O problema de acreditar nos mitos

Desde a famosa dramatização pelo rádio de a “Guerra dos Mundos”, de H.G. Wells, idealizada por Orson Welles, o tema da invasão alienígena – um gênero à parte na ficção científica – fascina as pessoas. Em 1938, a abordagem realista da transmissão disseminou pânico pelos EUA. Hoje em dia, filmes, como Independence Day ou, mais recentemente, Skyline, espalham apenas filas nos cinemas.

Mas há um tabu nesses enredos: porque os seres de outro planeta, embora dotados de tecnologia avançadíssima e, teoricamente, parte de uma civilização muito mais evoluída, são sempre monstros de inteligência limitada? E qual o motivo de abandonarem qualquer resquício de civilidade e sempre partirem para a porrada com os terráqueos? Mesmo quando mostram alguma capacidade racional, no máximo, equiparam-se a nossa média.

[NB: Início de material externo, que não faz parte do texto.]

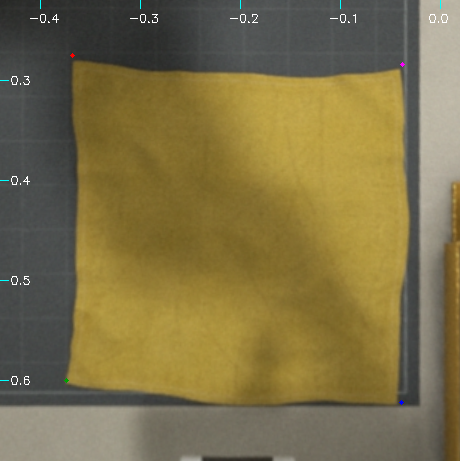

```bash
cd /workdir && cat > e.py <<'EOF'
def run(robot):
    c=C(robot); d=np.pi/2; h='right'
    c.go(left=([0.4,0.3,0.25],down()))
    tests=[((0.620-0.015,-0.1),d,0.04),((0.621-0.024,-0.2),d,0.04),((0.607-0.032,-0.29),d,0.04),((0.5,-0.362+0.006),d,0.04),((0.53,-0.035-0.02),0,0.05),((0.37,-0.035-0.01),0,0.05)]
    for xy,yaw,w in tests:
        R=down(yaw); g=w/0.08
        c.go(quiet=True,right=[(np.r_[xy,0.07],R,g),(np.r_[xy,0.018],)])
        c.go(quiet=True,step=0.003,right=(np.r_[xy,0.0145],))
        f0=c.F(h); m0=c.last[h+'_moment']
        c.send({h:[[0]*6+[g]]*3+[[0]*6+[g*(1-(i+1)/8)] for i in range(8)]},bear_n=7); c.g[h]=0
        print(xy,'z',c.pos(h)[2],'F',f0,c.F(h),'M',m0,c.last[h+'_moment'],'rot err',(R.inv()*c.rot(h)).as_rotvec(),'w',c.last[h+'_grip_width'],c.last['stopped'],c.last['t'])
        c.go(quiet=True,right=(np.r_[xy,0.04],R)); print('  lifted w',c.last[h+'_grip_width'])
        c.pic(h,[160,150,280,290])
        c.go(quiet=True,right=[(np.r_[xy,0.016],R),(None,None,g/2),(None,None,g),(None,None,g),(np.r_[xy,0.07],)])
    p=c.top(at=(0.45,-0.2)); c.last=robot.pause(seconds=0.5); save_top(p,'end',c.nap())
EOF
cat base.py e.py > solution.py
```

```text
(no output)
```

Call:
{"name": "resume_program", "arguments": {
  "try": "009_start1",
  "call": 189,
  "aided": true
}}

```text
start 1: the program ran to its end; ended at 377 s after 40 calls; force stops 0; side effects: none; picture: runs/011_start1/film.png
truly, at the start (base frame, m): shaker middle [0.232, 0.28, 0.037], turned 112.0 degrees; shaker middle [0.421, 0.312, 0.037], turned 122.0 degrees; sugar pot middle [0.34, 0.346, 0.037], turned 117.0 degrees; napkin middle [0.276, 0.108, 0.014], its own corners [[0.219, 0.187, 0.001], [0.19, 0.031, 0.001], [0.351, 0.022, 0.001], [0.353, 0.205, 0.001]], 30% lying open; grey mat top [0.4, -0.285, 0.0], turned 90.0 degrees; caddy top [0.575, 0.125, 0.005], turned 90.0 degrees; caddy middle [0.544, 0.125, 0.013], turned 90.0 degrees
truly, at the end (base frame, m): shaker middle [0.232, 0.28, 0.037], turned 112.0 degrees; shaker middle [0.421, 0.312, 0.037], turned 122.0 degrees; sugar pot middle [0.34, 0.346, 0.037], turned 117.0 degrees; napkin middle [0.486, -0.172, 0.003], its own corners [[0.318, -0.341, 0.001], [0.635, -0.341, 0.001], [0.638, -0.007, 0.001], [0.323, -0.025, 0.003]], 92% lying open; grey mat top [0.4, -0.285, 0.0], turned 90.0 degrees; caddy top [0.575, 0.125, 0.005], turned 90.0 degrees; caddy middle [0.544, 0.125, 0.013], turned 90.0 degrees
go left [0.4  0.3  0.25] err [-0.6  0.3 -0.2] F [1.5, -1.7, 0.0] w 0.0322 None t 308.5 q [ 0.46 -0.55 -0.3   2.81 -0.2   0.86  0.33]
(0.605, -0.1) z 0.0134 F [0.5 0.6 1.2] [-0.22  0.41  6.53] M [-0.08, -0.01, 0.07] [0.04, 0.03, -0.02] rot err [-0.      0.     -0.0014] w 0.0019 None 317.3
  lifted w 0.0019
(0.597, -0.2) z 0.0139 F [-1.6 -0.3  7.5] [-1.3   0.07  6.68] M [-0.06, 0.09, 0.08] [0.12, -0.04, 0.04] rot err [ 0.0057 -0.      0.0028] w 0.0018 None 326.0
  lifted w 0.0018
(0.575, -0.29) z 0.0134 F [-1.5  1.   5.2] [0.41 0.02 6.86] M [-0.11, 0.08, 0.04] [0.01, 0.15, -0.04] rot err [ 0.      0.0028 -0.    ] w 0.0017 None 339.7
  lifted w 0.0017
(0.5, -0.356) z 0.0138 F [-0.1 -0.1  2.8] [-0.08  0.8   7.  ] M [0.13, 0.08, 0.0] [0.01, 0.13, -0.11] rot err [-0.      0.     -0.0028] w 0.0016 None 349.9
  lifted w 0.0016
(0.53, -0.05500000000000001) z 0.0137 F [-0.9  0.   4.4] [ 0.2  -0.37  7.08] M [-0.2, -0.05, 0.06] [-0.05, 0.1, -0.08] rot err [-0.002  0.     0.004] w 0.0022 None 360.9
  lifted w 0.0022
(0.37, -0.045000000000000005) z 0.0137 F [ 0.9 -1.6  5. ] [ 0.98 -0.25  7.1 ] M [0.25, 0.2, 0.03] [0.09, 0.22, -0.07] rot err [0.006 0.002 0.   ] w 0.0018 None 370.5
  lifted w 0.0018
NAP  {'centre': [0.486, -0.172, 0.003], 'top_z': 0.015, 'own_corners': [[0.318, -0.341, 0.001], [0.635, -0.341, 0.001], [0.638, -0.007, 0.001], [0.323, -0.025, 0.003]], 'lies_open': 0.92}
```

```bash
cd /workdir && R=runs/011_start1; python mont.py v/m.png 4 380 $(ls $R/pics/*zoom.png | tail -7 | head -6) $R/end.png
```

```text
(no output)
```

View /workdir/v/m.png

Invasores com poder de viajar pelas estrelas e, eventualmente, ter milhões, talvez bilhões de anos de evolução à nossa frente, estariam para os humanos, em termos de inteligência, do mesmo modo que o homem comparado aos animais. Ou até mais avançados. Talvez, de um jeito meio Matrix, nem percebêssemos o domínio, de tão sutil, se houvesse um evento do gênero.

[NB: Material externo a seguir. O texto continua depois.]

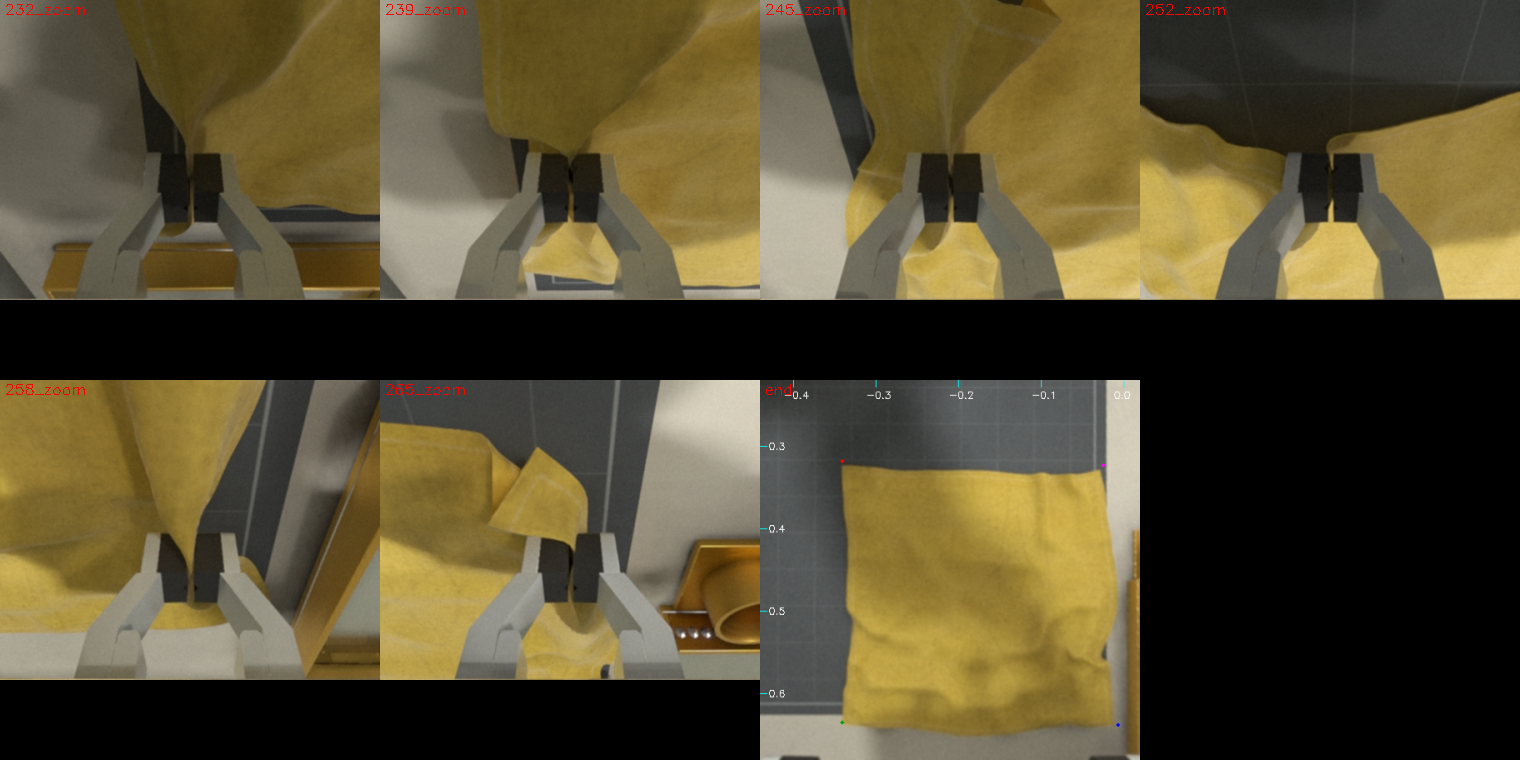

Ninguém, entretanto, discute esses “detalhes” menores. Embora pouco lógicas, as narrativas de invasões fazem sucesso porque trabalham com temas essenciais: um medo básico, o do desconhecido, e também uma qualidade fundamental, a capacidade de superação. As pessoas até relevam, como provam as bilheterias, exageros típicos de Hollywood, como o presidente dos EUA pilotando um caça, à frente de uma esquadrilha de jatos em luta contra os aliens (o pior mesmo é os aviões combaterem de igual para igual os veículos espaciais).

Esse é o poder do mito. São histórias poderosas, de heróis, grandes feitos e predestinação. No empreendedorismo, sagas como as de Bill Gates, Steve Jobs e, mais recentemente, Mark Zuckerberg incendeiam a imaginação dos aspirantes a empresários.

O problema é se a ficção empolga demais. Quando o empreendedor se inebria por histórias de sucesso, contadas sob um ponto de vista glamuroso e, portanto, parcial. O aspirante a empresário pode se ver como um Jedi, imbuído de uma habilidade especial, que o diferencia de todo o resto.

Parece exagero? Pois o entusiasmo muitas vezes nubla a visão para as incongruências do enredo até no nosso dia a dia. Como na síndrome da Mega-Sena. Há uma chance em 50 milhões de se acertar o resultado com seis dezenas. Mas o sonho e as histórias de vencedores parecem criar uma nova realidade, onde o prêmio só depende de você. É isso mesmo. As pessoas passam a acreditar na intuição, na força do pensamento e em qualquer outro fator mágico que lhes dê esperança.

A realidade mostra, no entanto, que há 25 vezes mais possibilidades de ser atingido por raio – uma em 2 milhões - do que ganhar na Mega-Sena. Diferentemente do jogo, a descarga pode ser evitada com precauções de segurança. Mas não existe fórmula que melhore o acaso, no caso da loteria.

Existem, com certeza, pessoas com um talento nato para empreender, mas são exceções e não a regra. Como na música ou nos esportes. Há um Mozart e centenas, talvez milhares, de bons compositores. Ou um Usain Bolt, que corre 100 metros em 9,58 s. E todo o resto da humanidade que assiste ao fenômeno quebrar recordes. Do mesmo modo, para cada Bill Gates ou Steve Jobs surgiram milhares de startups. Antes e depois.

São exemplos extremos, claro. Mas qualquer meta precisa se basear no quadro amplo e real. Ninguém decide, de uma hora para outra, ser um atleta olímpico ou um gênio compositor. Essas biografias são resultado de talento precoce, mas também de muito esforço e dedicação.

Acredito que qualquer um pode escrever seu próprio enredo de sucesso. Prova disso são justamente as histórias da Microsoft, da Apple e do Facebook. Mas é preciso tomar cuidado, quando se tornam fantasias. Inspiração é fundamental, mas, como a diz a máxima de Thomas Edison, repetida como mantra por todos os empresários de sucesso, 99% do resultado vêm da transpiração. É sempre bom também lembrar que, enquanto empreendedor, o happy end talvez seja um happy beginning. E os inimigos – ainda bem – não são alienígenas. Tratam-se, na verdade, de nossas próprias limitações, como o medo do desconhecido, a falta de iniciativa e a arrogância. Épica mesmo deve ser a determinação. O resto é história.